In der Vorplanung werden Varianten erarbeitet, die im Rahmen der öffentlichen Beteiligung zu einer konkreten Vorzugsvariante führen. Hierzu werden weitere Abwägungen vorgenommen, die sich auf die Festlegung von genauen Anpassungen und Aufteilungen der Nutzung im Straßenraum beziehen. Beispielsweise umfasst das die Abwägung, wie der verbleibende öffentliche Raum genutzt werden soll (Anzahl von Parkplätzen, Aufenthaltsflächen oder Grünräumen). Diese Variantenabwägung soll bis Ende 2024 abgeschlossen werden, damit die gewählte Variante in den weiteren Planungsphasen ausgearbeitet und für die Genehmigung und Bauphase vorbereitet werden kann. Der Beteiligungs- und Informationsprozess wird kontinuierlich fortgesetzt und den gesamten Prozess bis zur Einführung eines hochwertigen ÖPNV-System begleiten. Wie schon während der Trassenstudie wird die Verwaltung fortlaufend intensiv über die Einführung eines hochwertigen ÖPNV-Systems und den aktuellen Projektstand informieren. Die Kieler Stadtgesellschaft wird im gesamten Prozess und in die Entscheidungsfindungen weiterhin eingebunden.

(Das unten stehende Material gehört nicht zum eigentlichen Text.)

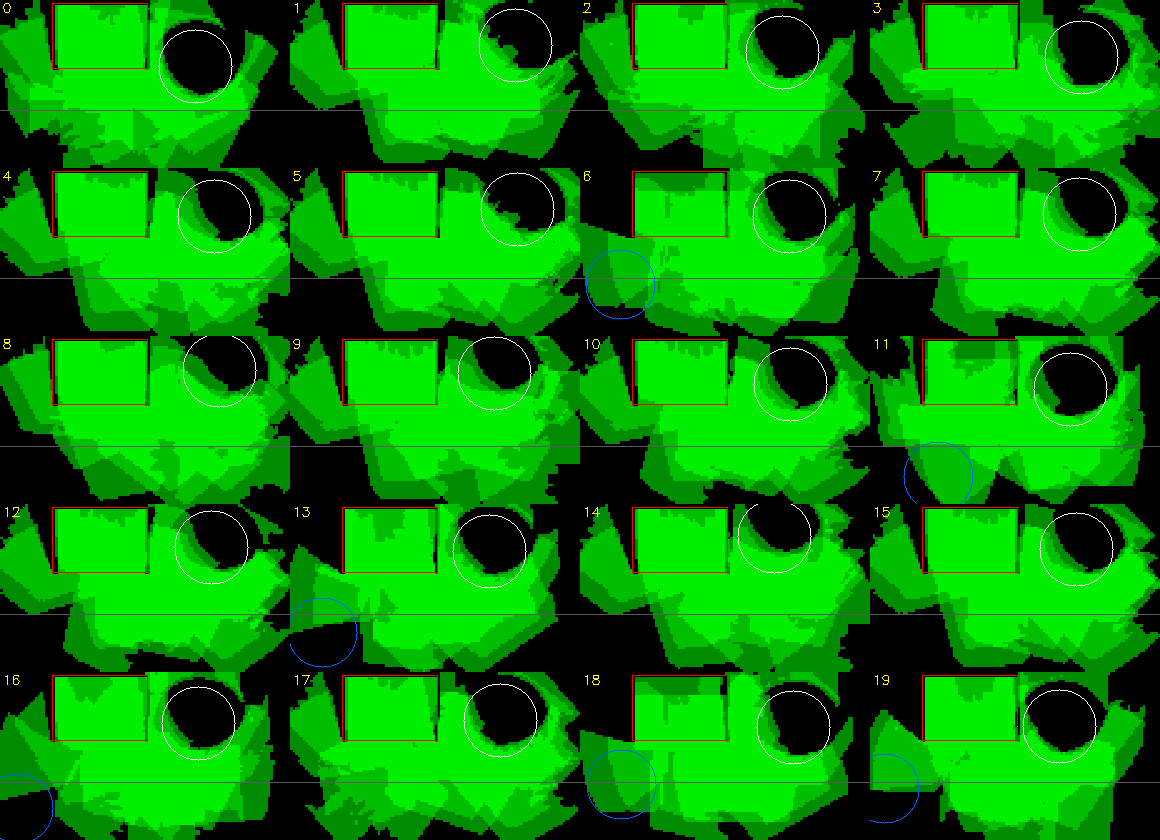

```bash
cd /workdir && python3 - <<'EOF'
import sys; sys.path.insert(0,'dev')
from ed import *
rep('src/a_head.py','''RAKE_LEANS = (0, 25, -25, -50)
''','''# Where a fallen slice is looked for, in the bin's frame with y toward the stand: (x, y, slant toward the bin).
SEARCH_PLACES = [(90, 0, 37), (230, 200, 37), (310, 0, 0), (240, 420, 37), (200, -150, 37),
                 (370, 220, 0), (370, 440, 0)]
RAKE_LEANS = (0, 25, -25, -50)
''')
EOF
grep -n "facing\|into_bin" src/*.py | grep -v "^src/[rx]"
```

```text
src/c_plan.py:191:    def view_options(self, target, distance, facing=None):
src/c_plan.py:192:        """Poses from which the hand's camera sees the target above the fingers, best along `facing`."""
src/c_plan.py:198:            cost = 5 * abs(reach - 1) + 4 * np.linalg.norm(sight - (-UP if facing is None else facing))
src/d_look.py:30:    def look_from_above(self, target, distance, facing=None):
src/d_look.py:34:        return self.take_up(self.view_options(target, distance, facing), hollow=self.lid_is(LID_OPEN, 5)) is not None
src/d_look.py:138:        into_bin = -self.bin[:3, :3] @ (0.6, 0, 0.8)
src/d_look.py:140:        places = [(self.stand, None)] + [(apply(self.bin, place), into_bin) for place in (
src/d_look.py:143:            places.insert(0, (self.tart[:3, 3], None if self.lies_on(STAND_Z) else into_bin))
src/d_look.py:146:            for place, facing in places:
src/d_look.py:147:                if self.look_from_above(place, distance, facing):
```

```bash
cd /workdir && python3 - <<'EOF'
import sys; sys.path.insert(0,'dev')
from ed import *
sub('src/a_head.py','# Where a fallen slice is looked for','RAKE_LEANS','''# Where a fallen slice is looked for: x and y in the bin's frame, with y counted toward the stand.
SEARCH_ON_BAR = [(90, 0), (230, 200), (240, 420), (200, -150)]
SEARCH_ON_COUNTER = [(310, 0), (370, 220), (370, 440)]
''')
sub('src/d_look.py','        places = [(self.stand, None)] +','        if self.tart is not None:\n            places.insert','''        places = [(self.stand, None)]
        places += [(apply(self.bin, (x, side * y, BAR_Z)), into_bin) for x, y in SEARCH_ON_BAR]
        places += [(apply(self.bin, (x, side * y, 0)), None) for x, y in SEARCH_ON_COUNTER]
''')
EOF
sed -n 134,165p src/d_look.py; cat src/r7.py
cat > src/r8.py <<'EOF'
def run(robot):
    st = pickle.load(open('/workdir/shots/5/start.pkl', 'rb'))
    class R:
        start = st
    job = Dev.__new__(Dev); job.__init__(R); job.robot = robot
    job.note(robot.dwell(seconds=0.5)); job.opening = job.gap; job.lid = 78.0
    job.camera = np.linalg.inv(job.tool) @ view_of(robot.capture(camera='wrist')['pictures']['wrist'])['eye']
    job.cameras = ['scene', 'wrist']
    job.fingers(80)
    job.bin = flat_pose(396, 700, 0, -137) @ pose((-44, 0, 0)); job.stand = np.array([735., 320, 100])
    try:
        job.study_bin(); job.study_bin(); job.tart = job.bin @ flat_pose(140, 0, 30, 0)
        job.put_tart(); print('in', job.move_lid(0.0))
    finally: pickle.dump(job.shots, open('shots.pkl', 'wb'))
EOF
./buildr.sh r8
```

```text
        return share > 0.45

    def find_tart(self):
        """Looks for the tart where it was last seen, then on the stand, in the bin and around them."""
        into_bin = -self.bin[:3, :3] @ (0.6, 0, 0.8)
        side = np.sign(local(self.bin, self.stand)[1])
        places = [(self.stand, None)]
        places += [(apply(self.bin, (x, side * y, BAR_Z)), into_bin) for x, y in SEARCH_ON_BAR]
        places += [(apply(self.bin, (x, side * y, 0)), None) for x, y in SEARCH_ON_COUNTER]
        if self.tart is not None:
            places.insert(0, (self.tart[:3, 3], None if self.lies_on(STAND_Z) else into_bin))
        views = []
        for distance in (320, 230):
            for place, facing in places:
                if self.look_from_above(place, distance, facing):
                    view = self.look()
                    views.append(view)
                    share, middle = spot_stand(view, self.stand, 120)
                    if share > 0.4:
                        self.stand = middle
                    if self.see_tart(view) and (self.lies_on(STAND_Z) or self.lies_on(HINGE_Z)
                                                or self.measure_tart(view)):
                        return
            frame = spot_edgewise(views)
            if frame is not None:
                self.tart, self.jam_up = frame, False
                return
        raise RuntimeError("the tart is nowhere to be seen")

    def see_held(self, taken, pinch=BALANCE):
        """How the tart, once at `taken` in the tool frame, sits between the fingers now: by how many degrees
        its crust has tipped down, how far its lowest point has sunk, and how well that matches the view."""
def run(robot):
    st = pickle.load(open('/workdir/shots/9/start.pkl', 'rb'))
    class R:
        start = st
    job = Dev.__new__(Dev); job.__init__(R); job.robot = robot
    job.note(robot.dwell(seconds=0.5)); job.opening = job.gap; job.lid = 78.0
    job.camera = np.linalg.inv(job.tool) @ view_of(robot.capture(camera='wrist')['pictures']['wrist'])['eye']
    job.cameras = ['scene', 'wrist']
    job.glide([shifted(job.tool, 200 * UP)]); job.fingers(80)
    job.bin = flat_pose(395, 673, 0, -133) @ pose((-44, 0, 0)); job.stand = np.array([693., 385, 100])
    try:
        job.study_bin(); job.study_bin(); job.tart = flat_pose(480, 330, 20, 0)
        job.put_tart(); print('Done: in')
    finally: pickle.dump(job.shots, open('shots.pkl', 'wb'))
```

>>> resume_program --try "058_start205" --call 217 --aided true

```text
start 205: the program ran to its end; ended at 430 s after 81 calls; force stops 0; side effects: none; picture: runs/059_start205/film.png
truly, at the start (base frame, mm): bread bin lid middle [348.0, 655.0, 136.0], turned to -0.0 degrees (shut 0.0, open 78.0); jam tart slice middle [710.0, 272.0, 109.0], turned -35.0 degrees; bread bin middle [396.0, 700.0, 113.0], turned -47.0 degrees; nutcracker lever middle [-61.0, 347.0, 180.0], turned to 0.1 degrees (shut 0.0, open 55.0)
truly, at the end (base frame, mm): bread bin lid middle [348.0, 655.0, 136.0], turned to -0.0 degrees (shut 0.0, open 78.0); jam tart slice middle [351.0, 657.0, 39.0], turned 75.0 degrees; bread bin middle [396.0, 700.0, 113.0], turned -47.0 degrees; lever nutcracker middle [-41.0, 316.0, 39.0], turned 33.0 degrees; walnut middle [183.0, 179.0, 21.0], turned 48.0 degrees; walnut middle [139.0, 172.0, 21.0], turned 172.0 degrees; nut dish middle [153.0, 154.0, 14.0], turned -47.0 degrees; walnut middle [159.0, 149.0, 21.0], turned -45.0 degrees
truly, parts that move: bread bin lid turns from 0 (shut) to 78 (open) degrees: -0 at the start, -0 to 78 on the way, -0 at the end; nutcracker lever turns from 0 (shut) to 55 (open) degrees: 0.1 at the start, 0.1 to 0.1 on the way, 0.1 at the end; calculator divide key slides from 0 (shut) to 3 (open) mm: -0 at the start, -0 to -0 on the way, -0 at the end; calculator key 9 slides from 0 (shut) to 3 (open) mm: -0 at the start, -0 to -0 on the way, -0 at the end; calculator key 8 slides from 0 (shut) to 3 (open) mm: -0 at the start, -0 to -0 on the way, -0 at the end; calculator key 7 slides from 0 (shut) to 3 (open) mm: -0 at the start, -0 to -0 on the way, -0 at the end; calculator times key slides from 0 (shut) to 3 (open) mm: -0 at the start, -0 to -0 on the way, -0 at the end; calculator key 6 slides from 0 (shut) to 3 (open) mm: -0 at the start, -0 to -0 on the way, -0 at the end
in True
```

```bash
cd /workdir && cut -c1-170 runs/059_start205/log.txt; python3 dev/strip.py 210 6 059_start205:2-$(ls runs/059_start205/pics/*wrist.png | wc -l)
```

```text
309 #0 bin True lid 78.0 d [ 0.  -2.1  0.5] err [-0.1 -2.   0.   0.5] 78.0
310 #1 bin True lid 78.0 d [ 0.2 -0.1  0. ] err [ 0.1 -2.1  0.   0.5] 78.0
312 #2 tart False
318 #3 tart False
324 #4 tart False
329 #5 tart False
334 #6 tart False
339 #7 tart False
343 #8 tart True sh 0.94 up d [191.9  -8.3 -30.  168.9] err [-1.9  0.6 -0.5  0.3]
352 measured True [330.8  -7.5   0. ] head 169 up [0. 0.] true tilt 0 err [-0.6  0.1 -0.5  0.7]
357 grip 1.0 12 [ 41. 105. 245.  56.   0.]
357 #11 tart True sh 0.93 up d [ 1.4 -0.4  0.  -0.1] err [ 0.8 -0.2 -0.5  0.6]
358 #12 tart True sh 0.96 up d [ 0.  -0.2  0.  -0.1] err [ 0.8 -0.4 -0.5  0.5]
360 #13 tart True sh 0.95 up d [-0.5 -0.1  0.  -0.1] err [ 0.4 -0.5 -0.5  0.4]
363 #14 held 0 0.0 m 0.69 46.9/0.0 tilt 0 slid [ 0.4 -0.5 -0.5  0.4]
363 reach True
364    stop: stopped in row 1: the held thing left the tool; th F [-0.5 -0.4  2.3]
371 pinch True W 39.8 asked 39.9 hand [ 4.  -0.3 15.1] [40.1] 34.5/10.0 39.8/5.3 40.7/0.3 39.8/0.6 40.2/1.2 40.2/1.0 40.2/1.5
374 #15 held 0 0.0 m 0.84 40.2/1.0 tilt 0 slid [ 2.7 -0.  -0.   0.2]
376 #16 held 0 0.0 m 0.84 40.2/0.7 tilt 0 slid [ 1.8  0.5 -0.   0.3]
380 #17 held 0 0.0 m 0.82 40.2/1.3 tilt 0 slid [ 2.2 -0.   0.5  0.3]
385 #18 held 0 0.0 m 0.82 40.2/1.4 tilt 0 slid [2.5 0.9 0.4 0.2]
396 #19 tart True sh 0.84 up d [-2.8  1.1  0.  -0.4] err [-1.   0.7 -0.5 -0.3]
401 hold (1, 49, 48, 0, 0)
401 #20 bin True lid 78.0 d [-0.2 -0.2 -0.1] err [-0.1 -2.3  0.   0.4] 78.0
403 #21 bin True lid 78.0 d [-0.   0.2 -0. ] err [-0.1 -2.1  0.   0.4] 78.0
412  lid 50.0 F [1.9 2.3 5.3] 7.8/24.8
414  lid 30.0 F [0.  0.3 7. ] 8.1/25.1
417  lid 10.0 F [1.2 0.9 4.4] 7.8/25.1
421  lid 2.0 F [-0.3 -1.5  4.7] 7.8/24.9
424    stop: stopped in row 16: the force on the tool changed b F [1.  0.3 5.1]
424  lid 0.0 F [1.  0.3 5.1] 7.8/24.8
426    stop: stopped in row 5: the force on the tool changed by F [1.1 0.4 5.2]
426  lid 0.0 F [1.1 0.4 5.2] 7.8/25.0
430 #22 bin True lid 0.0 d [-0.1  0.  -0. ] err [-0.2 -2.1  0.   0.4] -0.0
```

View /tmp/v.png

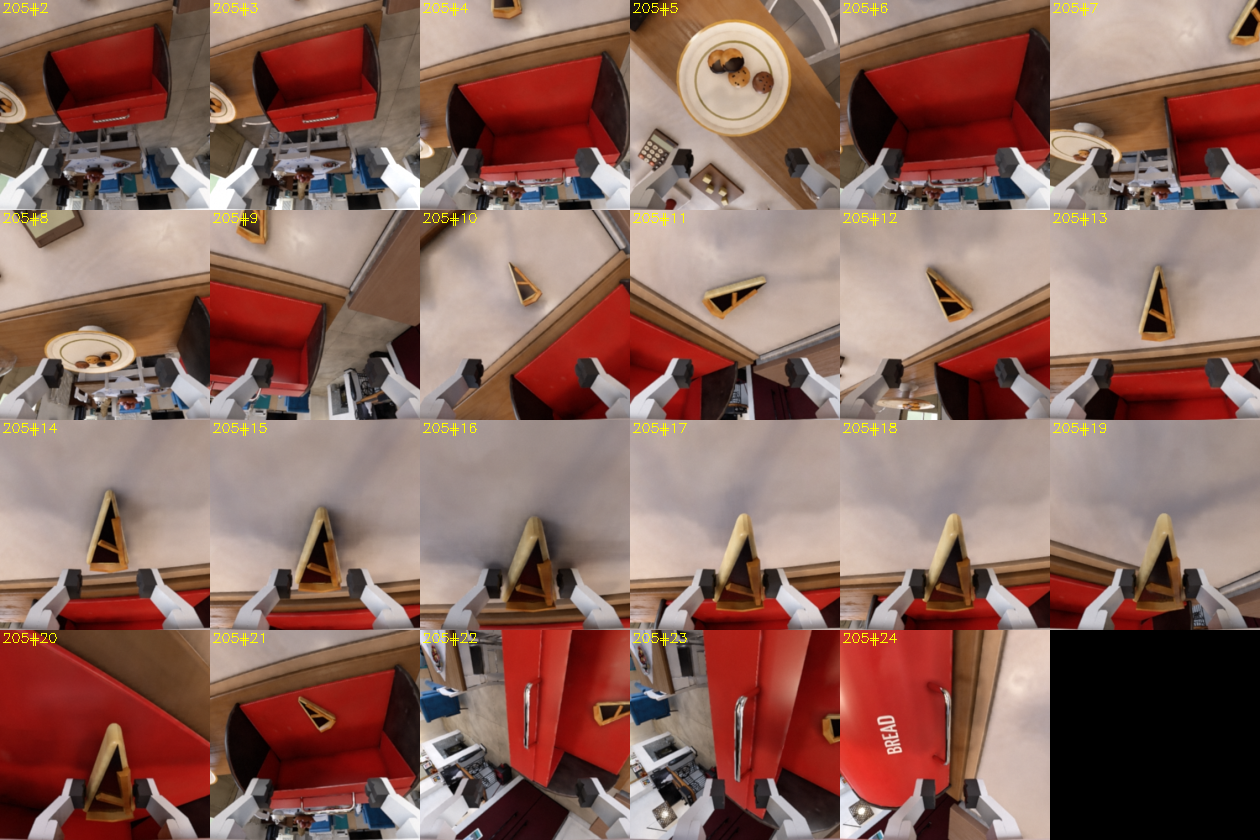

Die bisherige Beteiligung, Berichte und Dokumentation zur Trassenstudie sind auf der Homepage www.kiel.de/mobil für alle Kieler*innen einsehbar. Das Ergebnis der Trassenstudie wurde in der Broschüre „Ergebnisse der Trassenstudie zur Einführung eines hochwertigen ÖPNV-Systems in der Landehauptstadt Kiel“ (Anlage B) zusammengefasst und für die Öffentlichkeit anschaulich dargestellt.